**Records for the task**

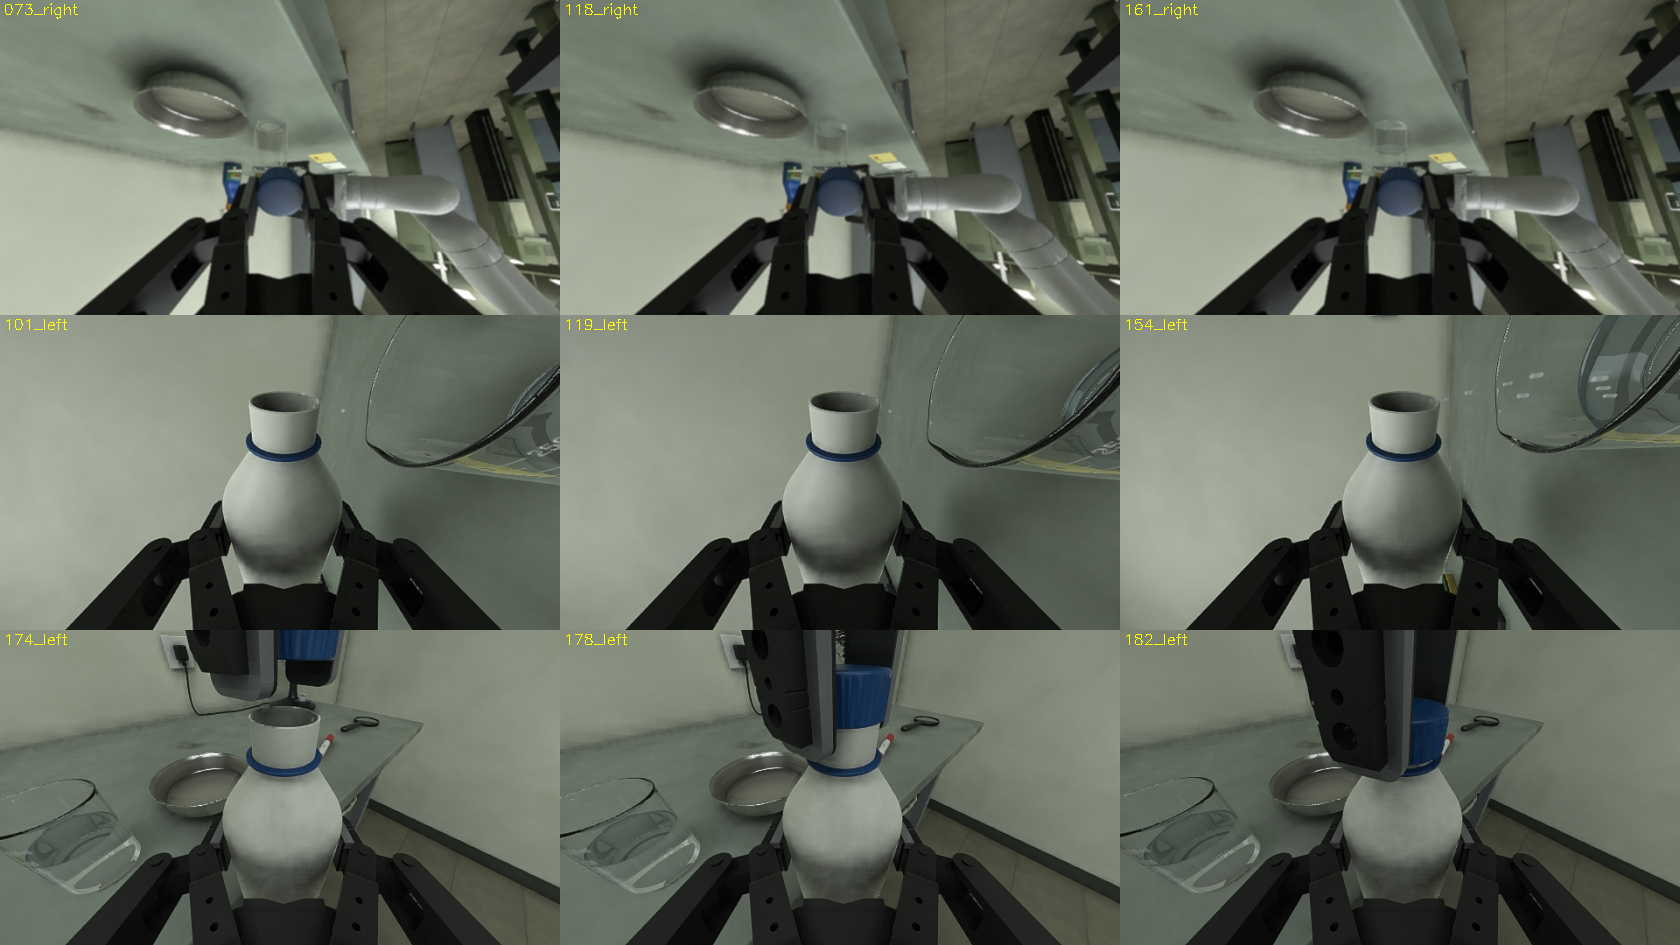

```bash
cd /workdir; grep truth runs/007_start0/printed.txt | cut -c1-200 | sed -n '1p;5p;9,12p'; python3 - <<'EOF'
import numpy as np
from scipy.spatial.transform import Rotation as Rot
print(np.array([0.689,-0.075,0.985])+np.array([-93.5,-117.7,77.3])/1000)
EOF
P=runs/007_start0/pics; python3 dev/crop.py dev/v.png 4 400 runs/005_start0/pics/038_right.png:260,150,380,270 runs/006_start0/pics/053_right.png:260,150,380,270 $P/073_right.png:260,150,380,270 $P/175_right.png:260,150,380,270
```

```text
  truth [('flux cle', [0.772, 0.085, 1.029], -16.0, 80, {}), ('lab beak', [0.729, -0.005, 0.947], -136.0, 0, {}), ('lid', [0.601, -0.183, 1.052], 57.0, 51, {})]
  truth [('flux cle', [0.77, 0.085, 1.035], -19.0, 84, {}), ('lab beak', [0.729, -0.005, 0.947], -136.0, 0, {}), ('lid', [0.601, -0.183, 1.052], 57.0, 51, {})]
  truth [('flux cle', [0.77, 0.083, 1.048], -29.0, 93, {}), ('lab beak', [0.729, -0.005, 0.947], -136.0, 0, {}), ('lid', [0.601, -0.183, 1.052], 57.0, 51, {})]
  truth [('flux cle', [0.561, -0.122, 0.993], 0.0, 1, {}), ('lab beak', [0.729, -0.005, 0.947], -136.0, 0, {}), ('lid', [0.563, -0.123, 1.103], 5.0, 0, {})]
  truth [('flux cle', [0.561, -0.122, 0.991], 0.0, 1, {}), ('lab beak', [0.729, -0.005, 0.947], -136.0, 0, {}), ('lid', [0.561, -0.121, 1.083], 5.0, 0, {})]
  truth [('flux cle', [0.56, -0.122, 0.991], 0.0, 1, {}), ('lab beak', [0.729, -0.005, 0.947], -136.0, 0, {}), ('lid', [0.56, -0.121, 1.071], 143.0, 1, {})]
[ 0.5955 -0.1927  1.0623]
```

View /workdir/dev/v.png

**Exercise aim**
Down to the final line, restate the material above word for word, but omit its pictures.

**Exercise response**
```bash
cd /workdir; grep truth runs/007_start0/printed.txt | cut -c1-200 | sed -n '1p;5p;9,12p'; python3 - <<'EOF'
import numpy as np
from scipy.spatial.transform import Rotation as Rot
print(np.array([0.689,-0.075,0.985])+np.array([-93.5,-117.7,77.3])/1000)
EOF
P=runs/007_start0/pics; python3 dev/crop.py dev/v.png 4 400 runs/005_start0/pics/038_right.png:260,150,380,270 runs/006_start0/pics/053_right.png:260,150,380,270 $P/073_right.png:260,150,380,270 $P/175_right.png:260,150,380,270
```

```text
  truth [('flux cle', [0.772, 0.085, 1.029], -16.0, 80, {}), ('lab beak', [0.729, -0.005, 0.947], -136.0, 0, {}), ('lid', [0.601, -0.183, 1.052], 57.0, 51, {})]
  truth [('flux cle', [0.77, 0.085, 1.035], -19.0, 84, {}), ('lab beak', [0.729, -0.005, 0.947], -136.0, 0, {}), ('lid', [0.601, -0.183, 1.052], 57.0, 51, {})]
  truth [('flux cle', [0.77, 0.083, 1.048], -29.0, 93, {}), ('lab beak', [0.729, -0.005, 0.947], -136.0, 0, {}), ('lid', [0.601, -0.183, 1.052], 57.0, 51, {})]
  truth [('flux cle', [0.561, -0.122, 0.993], 0.0, 1, {}), ('lab beak', [0.729, -0.005, 0.947], -136.0, 0, {}), ('lid', [0.563, -0.123, 1.103], 5.0, 0, {})]
  truth [('flux cle', [0.561, -0.122, 0.991], 0.0, 1, {}), ('lab beak', [0.729, -0.005, 0.947], -136.0, 0, {}), ('lid', [0.561, -0.121, 1.083], 5.0, 0, {})]
  truth [('flux cle', [0.56, -0.122, 0.991], 0.0, 1, {}), ('lab beak', [0.729, -0.005, 0.947], -136.0, 0, {}), ('lid', [0.56, -0.121, 1.071], 143.0, 1, {})]
[ 0.5955 -0.1927  1.0623]
```

View /workdir/dev/v.png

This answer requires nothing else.